Today in Valentina’s bed there’s a great hyperpointillist very uncommon: Joka. Let’s read together about his story and art.
How long you been painting?
“Professionally”, or with the intent to be, since about 2004. After I was laid off from a job, and having just discovered the pop-surrealism genre of art, I decided that showing paintings in galleries of that vein is what I wanted to pursue. Before that I dabbled a lot and made eclectic paintings of varying styles but with no real direction or intent, because having not gone to school for painting I never had to decide on any of those.
What did you bring to hyperpontillism?
Most pointillists use a brush or a pen, so incorporating a different tool (toothpicks in my case) and using many colors, I pushed the idea of pointillism into a realm that maybe some hadn’t thought possible.
Are there any artists you take inspiration from?
These days with so many artists swirling around in the ethos I’ve lost track of a bunch that I used to follow, and just can’t keep up with the masses anymore. But any artist living strictly off the work they’re making is an inspiration to me.
You wrote that pointillism is a sort of meditation. Does it work for your daily life or just in the creative process?
It is definitely the outlet that my life needs to have direction and focus. Setting a task (the piece of art) and then following through with completing it, is a kind of discipline that would probably be lacking otherwise.
Subjects of your works always make a sort of “collage”, absurd visual effect, even the erotic ones. Do you think a sense of surreal helps understand eroticism in its different aspects?
I think it re-contextualizes it to make it more artistic and up to a multitude of interpretations, because otherwise anything “erotic” is just us being humans.
Your campaign of “Censor Art” is deeply effective. I totally agree when you say “the watering down and censoring of something as universal as human body is counterproductive to the enrichment of the arts”. How do you explain, in your opinion, this regression into “shyness” nowadays? Why is it so difficult to concern with bodies and nudity in art within new media?
Unfortunately I think it all boils down to corporate entities being afraid to taint their product with something that a few might seem inappropriate and then excluding part of their customer base, as well to us all being afraid of certain body parts.
I think nudity, in all forms of entertainment, is more accessible these days than ever before thanks to the internet. The Censor Art Project is meant to shine a light on the hypocrisy of platforms that say it’s ok to cover up a nude image, meant to be erotic, with three little strategically placed dots, but a piece of art, meant to elicit other emotions, is restricted just because it shows a nipple.
I’m censoring WITH my dot art, instead of having an algorithm exclude it from the masses because it might be deemed adult content.
The “censorship” you do is actually a way to highlight bodies, and it really works as that.
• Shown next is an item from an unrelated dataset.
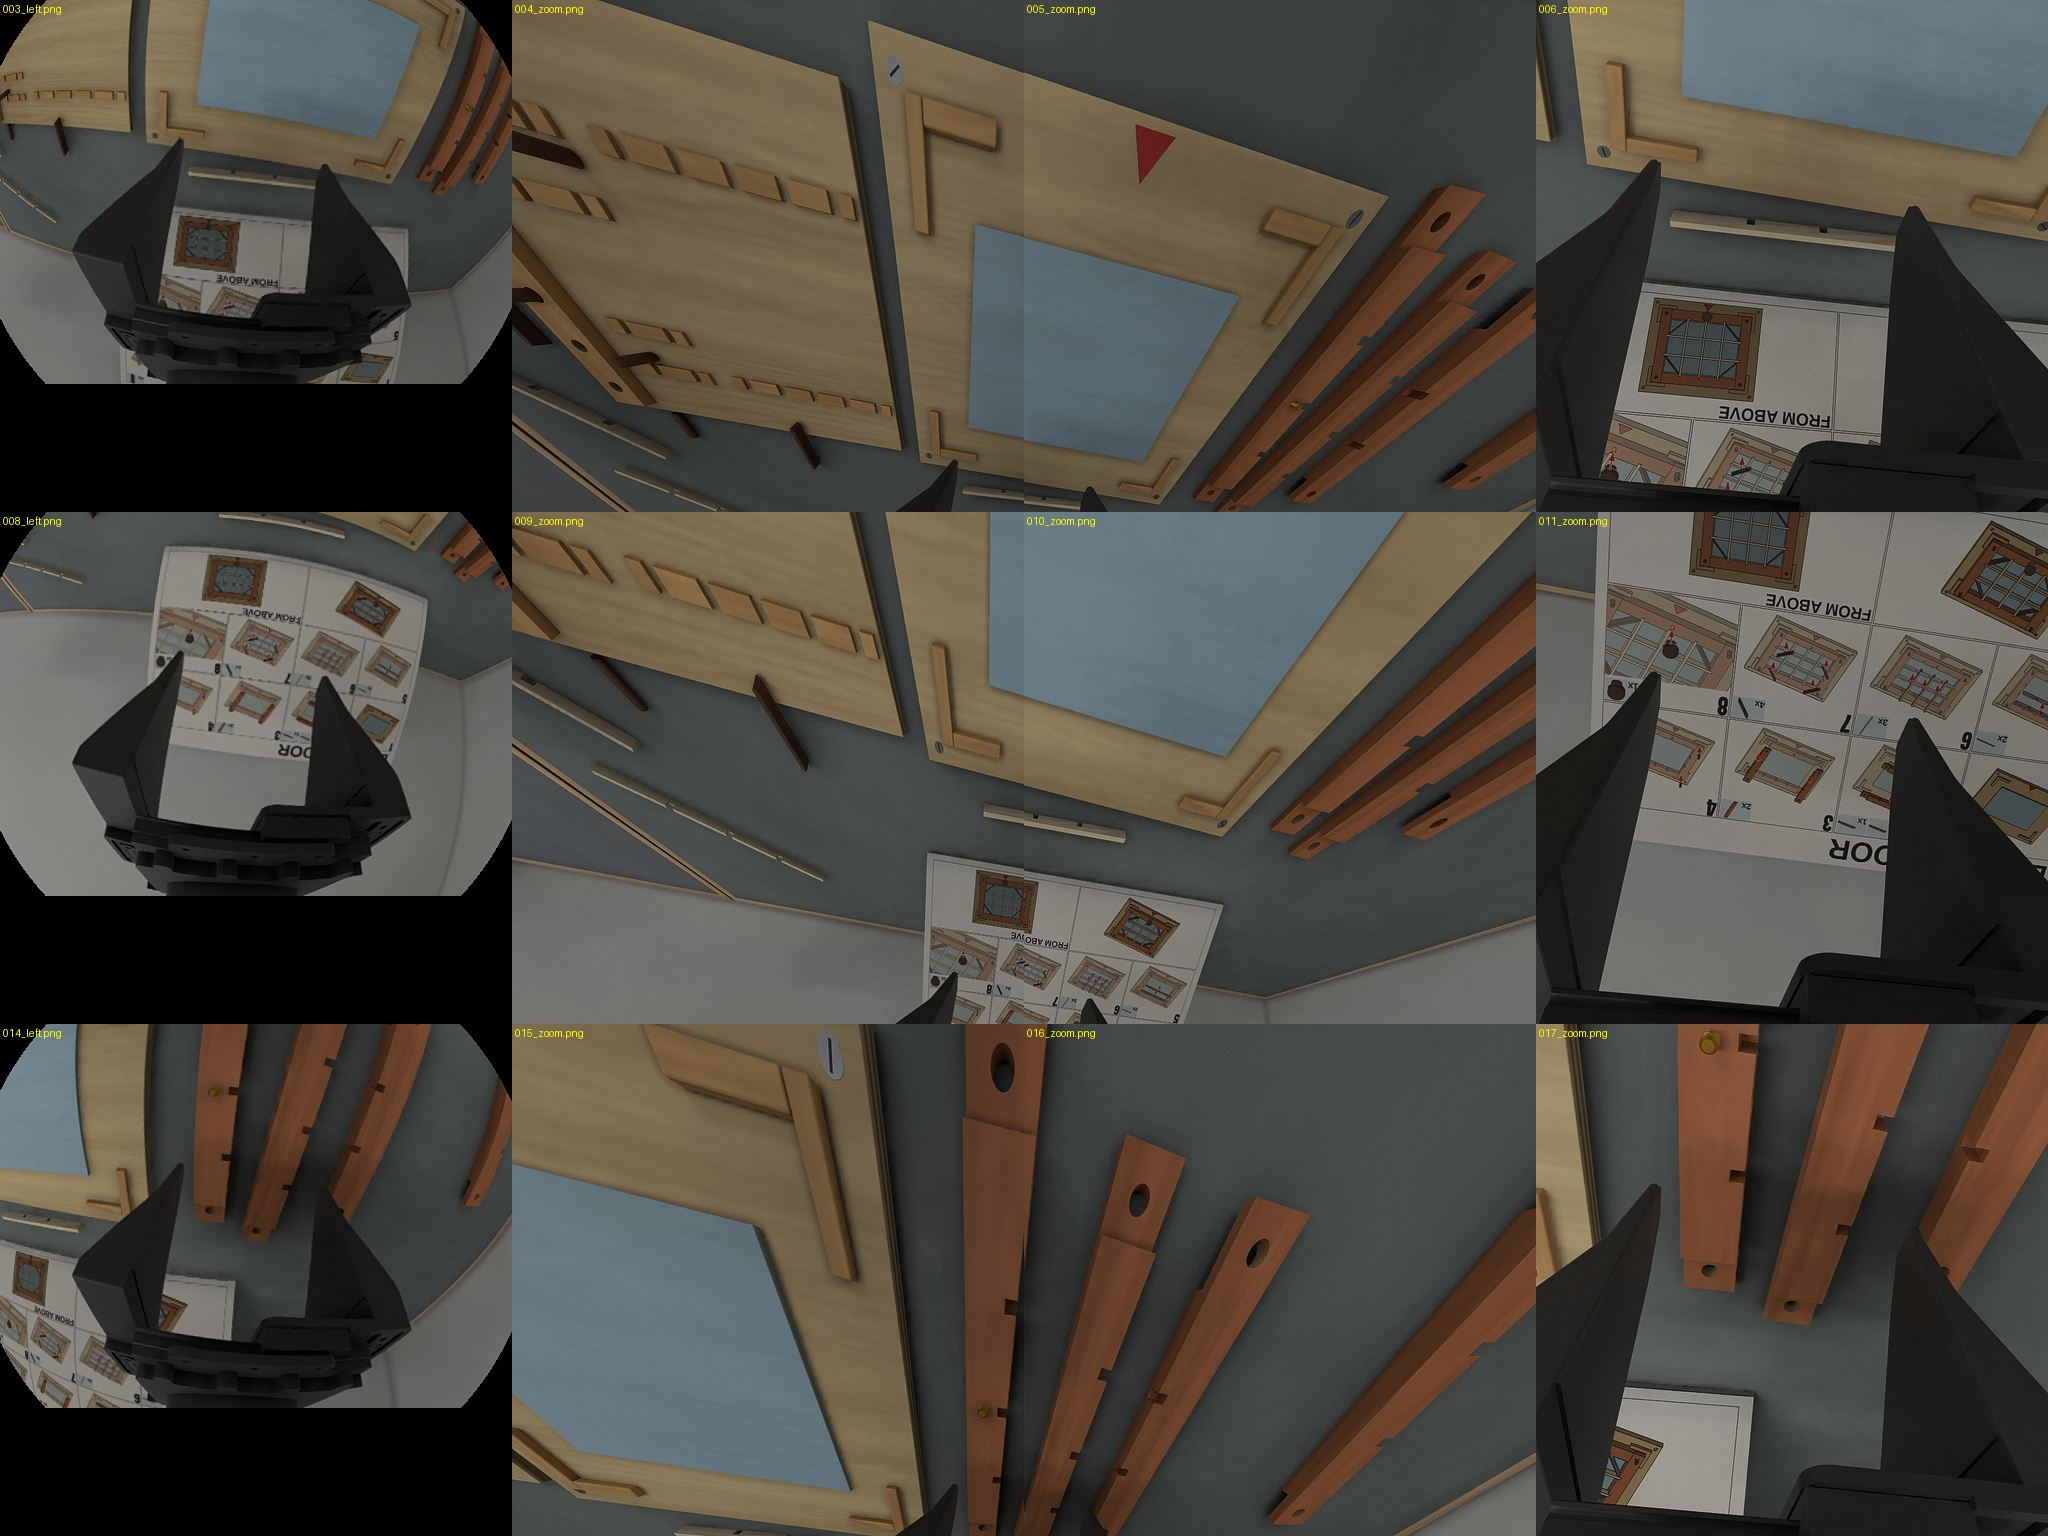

Do you believe is because of that “hide and seek” effect that is often used in erotic art or there’s another reasons?
There’s little else that we are as familiar with as the human form/features, so even a silhouette is immediately recognizable, and I’m highlighting that in a colorful way.
Leaving things to the imagination though does tap into ones erotic mindset, and leaves more to be desired.
Talking about new media: your art is a manual, tangible work. As a creator, what do you think of these two “schools”, the digital and the “analogic” one? Could they really coexist and support each other or not?
Living in the digital reliant world that we do now, the digital realm of art is inevitable. There will probably be kids soon that only ever make art on a device, never using any solid materials.
I’m pretty old school though, and will always want a tangible product. Manufactured reproductions are cool, but having the one-and-only of an art piece really means something to me.
It’s gives you something directly from an artist, that I don’t feel a digital artist is able to convey the same way.
What is the “nostalgic imagery” named in your “about” page?
I like to use a lot of ‘vintage’ references and re-appropriate them to modern times. A lot of what I use comes from actual older magazines that I’ve collected.
“Censor Art” is one of the latest project you’re working. Is there any else you could anticipate?
I’ve started a bunch of different series within the project, but nothing else planned in the foreseeable future.
I’d like to work bigger, but am still figuring out the logistics of that. This project has been received very well, and I think it’s relevant to the times, so I’m going to stick with it until I’ve exhausted all its avenues.